Das schnelle Umschaltspiel zwischen Humor und Dramatik beherrschte Haußmann häufig mühelos, es dürfte einer der Gründe für seinen Erfolg sein. Hier scheint es ihm, wie so vieles, abhandengekommen zu sein. Doch diese Balance zwischen Witz und Tragik ist zwingend notwendig, um Geschichten zu erzählen, die derart widersprüchlich sind – Erinnerungen an lustige Momente aus einem Land, in dem eigentlich Weniges wirklich lustig war.
Das Bild vom Arbeiter-und-Bauern-Staat wird durch viele erfrischende Einblicke bereichert, gleichzeitig fokussiert sich der Film jedoch zu stark auf diese zirkushaften Ausnahmemomente und verliert jeglichen Bezug zur Realität. Es scheint als ob die Erinnerungen an den ostdeutschen Staat mit jedem Jahr verblassen. Jörg Schüttauf und David Kross spielen den tragischen Helden toll, doch sind wir ihm am Ende eigentlich keinen Schritt näher gekommen, ebenso bleibt die Tragik seines Geburtslandes in weiter Ferne.
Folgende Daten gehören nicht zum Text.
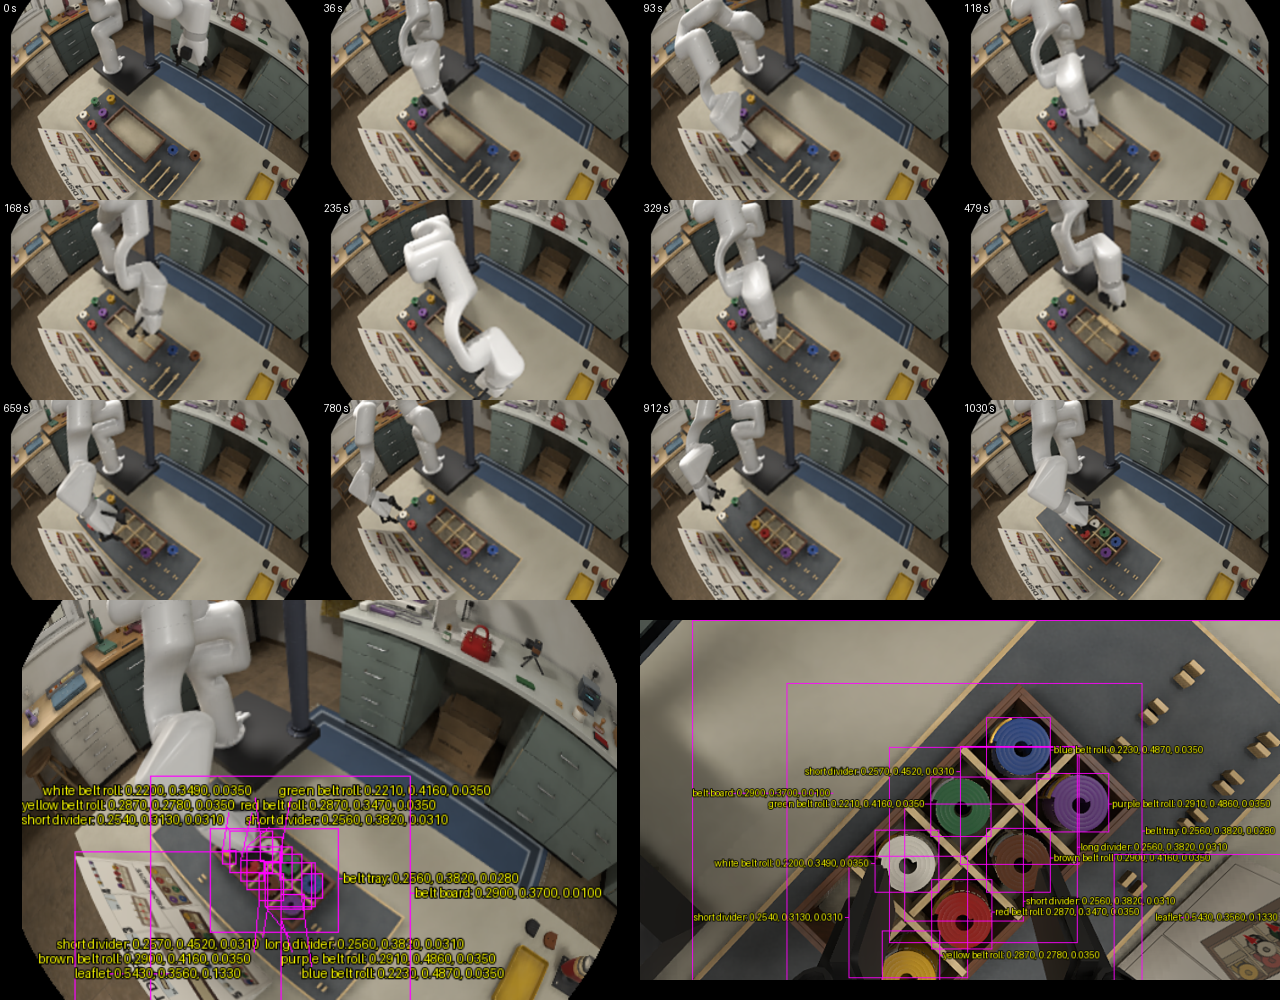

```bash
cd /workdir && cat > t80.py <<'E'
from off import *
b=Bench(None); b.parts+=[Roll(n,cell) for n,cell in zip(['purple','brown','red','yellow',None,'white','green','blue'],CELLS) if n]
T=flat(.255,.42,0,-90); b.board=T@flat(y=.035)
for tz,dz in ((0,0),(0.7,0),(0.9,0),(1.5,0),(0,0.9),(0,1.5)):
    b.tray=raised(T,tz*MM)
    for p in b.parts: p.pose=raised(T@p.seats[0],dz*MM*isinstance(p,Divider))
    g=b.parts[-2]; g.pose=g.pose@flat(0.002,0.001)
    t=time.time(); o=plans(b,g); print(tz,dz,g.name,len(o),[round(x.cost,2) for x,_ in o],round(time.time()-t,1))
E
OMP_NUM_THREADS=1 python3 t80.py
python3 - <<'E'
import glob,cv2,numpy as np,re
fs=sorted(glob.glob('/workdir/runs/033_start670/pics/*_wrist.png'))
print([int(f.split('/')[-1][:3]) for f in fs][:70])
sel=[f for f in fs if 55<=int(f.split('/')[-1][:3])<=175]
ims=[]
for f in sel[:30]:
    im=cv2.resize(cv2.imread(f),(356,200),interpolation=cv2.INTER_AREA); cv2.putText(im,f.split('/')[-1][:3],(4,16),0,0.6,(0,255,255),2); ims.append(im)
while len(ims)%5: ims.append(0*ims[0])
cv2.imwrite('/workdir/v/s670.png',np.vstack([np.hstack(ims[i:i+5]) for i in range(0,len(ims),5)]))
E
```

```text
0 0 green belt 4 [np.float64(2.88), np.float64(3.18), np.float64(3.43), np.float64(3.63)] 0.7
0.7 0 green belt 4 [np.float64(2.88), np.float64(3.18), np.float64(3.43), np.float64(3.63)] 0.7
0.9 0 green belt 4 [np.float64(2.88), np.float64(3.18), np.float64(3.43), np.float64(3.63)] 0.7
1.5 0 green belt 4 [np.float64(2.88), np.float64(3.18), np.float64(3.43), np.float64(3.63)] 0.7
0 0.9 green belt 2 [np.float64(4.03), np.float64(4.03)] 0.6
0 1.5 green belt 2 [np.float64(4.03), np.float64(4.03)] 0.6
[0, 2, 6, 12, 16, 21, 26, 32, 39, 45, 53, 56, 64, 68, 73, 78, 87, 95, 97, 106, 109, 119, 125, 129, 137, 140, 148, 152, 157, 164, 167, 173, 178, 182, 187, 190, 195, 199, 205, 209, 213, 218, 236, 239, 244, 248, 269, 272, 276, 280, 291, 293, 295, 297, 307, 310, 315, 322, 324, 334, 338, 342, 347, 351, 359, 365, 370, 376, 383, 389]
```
Leander Haußmann schaffte erst, was nur Wenige vermögen: Sein eigenes Genre zu prägen. Mit diesem Film trägt er die DDR-Komödie jedoch ungeschickt zu Grabe. Die Szenen sind weit von Alltagsbetrachtungen entfernt und rutschen ins alberne Spektakel ab, die Figuren und ihr Handeln bleibt uns bis zum Ende fremd. Tragischerweise ist Leander Haußmanns aktueller Film das geworden, was er wohl nie schaffen wollte: eine unkonzentrierte, klamaukige DDR-Karikatur.